Langdon Beck is a hamlet in the civil parish of Forest and Frith, in County Durham, England. It is situated in upper Teesdale, between Forest-in-Teesdale and Harwood, halfway between Penrith and Durham. It is a stronghold for the black grouse, one of the few sites for them in the North of England.

== History ==
Historically, Langdon Beck hosted one of the largest agricultural shows in North Teesdale. However the shows abruptly stopped in the early 20th century for an unknown reason. In 2000, they were revived as an annual event. Prizes were traditionally awarded by John Vane, 11th Baron Barnard until his death in 2016. The newly revived event has taken place annually except in 2001 due to the 2001 United Kingdom foot-and-mouth outbreak. During the outbreak, there was concern that Langdon Beck's only hostel could close due to lack of tourism. It received a grant of £1,000 from Teesdale District Council for solar power with extra funding from Durham County Council. Langdon Beck's War Memorial to soldiers from the village who fought in the First World War is located at St James the Less Church.

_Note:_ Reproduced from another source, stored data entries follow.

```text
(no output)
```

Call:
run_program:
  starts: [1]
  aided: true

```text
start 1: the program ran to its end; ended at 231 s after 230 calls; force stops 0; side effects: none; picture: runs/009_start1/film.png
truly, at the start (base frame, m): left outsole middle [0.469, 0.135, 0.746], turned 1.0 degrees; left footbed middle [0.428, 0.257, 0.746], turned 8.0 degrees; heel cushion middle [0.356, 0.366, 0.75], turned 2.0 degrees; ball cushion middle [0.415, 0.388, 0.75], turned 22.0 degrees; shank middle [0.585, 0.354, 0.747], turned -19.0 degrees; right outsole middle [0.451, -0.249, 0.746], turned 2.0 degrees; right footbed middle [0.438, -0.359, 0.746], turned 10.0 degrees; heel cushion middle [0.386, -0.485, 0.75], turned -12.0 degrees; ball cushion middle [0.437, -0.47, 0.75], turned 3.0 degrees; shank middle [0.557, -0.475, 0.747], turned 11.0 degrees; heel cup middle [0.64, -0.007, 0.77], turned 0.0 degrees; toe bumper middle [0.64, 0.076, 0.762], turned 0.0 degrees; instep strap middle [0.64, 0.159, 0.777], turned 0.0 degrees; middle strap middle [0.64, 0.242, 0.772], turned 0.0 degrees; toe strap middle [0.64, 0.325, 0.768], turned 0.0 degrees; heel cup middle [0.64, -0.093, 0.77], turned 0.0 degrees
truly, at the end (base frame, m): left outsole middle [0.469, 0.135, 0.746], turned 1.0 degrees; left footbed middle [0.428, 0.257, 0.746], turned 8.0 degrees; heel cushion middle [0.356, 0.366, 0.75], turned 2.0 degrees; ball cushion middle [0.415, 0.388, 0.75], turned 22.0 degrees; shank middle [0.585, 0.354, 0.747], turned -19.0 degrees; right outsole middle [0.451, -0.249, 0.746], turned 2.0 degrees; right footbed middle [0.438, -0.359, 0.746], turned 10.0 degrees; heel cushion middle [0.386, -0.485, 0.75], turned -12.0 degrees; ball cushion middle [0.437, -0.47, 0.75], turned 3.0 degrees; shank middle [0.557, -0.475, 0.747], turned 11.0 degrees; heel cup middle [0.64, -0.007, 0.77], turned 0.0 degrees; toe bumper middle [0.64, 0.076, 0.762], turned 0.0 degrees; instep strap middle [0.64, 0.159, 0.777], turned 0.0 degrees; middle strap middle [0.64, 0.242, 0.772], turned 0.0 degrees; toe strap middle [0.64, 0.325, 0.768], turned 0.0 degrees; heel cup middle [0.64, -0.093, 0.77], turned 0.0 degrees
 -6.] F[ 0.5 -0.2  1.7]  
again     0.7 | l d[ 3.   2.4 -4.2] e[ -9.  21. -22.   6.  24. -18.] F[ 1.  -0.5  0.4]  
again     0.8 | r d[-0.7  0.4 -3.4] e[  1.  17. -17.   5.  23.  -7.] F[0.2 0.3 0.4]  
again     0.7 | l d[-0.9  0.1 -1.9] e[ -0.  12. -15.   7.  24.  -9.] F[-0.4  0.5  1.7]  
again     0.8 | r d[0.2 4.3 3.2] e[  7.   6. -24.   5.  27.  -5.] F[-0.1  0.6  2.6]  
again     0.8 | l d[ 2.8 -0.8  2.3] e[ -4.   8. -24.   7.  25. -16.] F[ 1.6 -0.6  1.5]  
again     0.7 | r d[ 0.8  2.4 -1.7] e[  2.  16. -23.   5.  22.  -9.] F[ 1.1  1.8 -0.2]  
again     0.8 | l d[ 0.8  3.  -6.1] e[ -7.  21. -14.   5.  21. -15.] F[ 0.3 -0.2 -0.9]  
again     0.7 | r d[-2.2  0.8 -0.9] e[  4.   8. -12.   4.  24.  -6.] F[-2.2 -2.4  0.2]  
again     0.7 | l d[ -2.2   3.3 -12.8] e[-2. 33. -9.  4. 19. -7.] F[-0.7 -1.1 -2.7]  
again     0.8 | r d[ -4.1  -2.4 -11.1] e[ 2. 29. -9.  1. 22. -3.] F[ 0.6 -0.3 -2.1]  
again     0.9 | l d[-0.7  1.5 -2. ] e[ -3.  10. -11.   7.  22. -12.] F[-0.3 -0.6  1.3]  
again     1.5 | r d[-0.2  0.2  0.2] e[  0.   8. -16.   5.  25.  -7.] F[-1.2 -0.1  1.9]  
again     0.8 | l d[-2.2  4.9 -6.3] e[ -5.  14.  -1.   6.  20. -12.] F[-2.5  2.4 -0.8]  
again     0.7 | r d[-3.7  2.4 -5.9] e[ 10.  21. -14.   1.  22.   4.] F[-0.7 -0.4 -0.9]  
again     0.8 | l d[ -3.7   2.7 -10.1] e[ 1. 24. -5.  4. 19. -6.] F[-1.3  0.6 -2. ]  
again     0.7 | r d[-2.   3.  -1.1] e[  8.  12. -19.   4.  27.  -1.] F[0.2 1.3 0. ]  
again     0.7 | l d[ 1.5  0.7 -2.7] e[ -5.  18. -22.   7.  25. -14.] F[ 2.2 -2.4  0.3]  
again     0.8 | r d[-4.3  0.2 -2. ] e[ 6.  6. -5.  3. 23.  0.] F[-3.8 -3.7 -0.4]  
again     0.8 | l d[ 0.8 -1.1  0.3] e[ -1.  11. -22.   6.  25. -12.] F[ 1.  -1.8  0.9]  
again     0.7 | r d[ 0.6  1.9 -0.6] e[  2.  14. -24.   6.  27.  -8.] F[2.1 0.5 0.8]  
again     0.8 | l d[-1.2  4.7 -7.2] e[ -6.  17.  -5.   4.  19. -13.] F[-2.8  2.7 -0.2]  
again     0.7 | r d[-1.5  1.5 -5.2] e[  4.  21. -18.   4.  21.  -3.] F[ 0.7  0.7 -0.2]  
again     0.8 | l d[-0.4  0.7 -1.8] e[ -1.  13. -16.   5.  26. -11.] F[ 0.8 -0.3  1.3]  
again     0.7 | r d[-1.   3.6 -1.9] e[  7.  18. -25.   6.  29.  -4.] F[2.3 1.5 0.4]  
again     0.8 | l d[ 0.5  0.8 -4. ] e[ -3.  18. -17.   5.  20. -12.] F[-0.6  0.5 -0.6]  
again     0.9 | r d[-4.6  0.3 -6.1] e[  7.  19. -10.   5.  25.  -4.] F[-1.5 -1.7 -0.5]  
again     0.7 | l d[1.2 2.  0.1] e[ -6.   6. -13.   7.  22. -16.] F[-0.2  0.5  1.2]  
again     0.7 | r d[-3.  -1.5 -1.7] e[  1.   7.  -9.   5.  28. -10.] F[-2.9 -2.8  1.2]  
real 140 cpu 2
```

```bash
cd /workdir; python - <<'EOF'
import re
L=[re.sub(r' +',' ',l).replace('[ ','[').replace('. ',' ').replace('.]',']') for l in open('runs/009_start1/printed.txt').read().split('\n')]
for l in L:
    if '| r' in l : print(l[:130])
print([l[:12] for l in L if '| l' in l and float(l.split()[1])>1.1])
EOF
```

Langdon Beck has a geological feature called Cronkley Scar, which is a Whin Sill boulder scree formed from molten magma pushing up marble through igneous rock over millions of years. Langdon Beck is used as the base of a start of several hiking trails. The hamlet features the only major concentration of black grouse in England. Climbing the fells during winter is viewed as hazardous when there is snow on the ground.